I’d lived in Brooklyn less than a month but had already settled into an inexplicable depression I’d nicknamed The Darkness. I couldn’t leave my apartment, except to attend class in Manhattan two nights a week. Sitting on the F train, I felt sure no one could lived in New York without a constantly replenished supply of antidepressants, courtesy of some kind of pharmaceutical Fresh Direct. The city and its boroughs, alternating blocks under perpetual construction, seemed to reflect its residents. Walking home on those Mondays and Wednesdays, I saw the funeral parlors and casket makers on what felt like every corner and wondered if funeral parlors and casket makers really were ubiquitous in New York, or if I was just noticing them more.

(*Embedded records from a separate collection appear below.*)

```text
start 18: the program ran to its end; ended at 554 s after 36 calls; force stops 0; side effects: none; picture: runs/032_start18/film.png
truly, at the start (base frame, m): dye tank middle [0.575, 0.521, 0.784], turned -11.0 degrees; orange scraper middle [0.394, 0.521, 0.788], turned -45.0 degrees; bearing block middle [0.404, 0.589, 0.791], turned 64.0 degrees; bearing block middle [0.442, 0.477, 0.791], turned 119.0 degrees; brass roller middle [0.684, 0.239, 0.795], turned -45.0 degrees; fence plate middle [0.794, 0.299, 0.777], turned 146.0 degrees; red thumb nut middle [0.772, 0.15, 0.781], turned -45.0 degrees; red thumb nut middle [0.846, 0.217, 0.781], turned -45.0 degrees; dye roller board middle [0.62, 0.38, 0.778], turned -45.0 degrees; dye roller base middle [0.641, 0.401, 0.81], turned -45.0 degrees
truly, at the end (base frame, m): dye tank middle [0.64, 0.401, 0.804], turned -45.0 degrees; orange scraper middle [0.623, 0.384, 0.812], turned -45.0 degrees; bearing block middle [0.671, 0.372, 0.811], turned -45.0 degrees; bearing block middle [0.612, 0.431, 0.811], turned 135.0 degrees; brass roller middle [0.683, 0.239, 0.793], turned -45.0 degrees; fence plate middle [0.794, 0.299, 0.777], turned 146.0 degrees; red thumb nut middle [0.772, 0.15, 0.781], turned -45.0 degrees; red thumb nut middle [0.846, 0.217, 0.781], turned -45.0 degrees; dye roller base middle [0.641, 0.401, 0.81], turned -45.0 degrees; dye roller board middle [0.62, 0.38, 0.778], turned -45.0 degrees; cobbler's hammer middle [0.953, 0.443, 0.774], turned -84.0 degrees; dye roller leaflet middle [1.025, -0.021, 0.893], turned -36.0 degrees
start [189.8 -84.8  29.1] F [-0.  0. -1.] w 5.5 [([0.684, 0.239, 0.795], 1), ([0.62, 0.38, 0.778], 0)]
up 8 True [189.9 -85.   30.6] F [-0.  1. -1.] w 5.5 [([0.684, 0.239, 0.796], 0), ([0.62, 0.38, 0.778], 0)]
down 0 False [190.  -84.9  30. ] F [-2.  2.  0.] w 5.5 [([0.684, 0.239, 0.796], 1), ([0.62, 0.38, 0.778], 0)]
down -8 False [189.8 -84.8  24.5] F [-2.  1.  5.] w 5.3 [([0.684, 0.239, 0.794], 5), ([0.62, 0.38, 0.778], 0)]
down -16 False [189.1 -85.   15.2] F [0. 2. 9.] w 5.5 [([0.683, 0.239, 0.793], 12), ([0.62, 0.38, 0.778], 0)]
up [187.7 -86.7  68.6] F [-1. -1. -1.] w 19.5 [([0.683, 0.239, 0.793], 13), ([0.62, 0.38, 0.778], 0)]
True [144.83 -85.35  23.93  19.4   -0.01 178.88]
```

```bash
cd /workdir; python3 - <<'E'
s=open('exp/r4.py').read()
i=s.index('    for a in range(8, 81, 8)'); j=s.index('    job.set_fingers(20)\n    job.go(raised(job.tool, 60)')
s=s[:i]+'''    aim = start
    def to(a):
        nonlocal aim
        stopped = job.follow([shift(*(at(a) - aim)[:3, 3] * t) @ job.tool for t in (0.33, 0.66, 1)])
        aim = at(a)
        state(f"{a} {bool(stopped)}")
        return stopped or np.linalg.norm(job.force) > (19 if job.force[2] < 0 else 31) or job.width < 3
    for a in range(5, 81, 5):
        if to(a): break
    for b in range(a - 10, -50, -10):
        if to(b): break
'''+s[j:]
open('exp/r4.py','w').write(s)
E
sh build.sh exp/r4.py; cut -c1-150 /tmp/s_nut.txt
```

I couldn’t seem to go above the Twelfth Street location of my class, not to Central Park or the Metropolitan Museum of Art or the New York Public Library. I had no interest in going below Twelfth Street, either. I definitely couldn’t go to the youthful hub Williamsburg, specifically to the newly opened McCarren Park Pool, at any time of day, for any reason, ever; all the people my age made me feel old. I put on makeup in the morning and washed it off before bed, having never gone outside. The idea of “making it” was everywhere, and I needed to avoid it. I’d moved to the supposed greatest city in the world in order to spend seventy-two hours at a time insulated and solitary, developing an allergy to people and a near-romantic attachment to Netflix. Like a crazy hermit in the cave on the hill—my hill being Brooklyn Heights—I watched movies like The Human Centipede and wrote to a popular online advice columnist about my thoughts of jumping out of a window because I couldn’t do what I’d moved to New York to do. I was full of the vulnerability that drives people toward the Internet.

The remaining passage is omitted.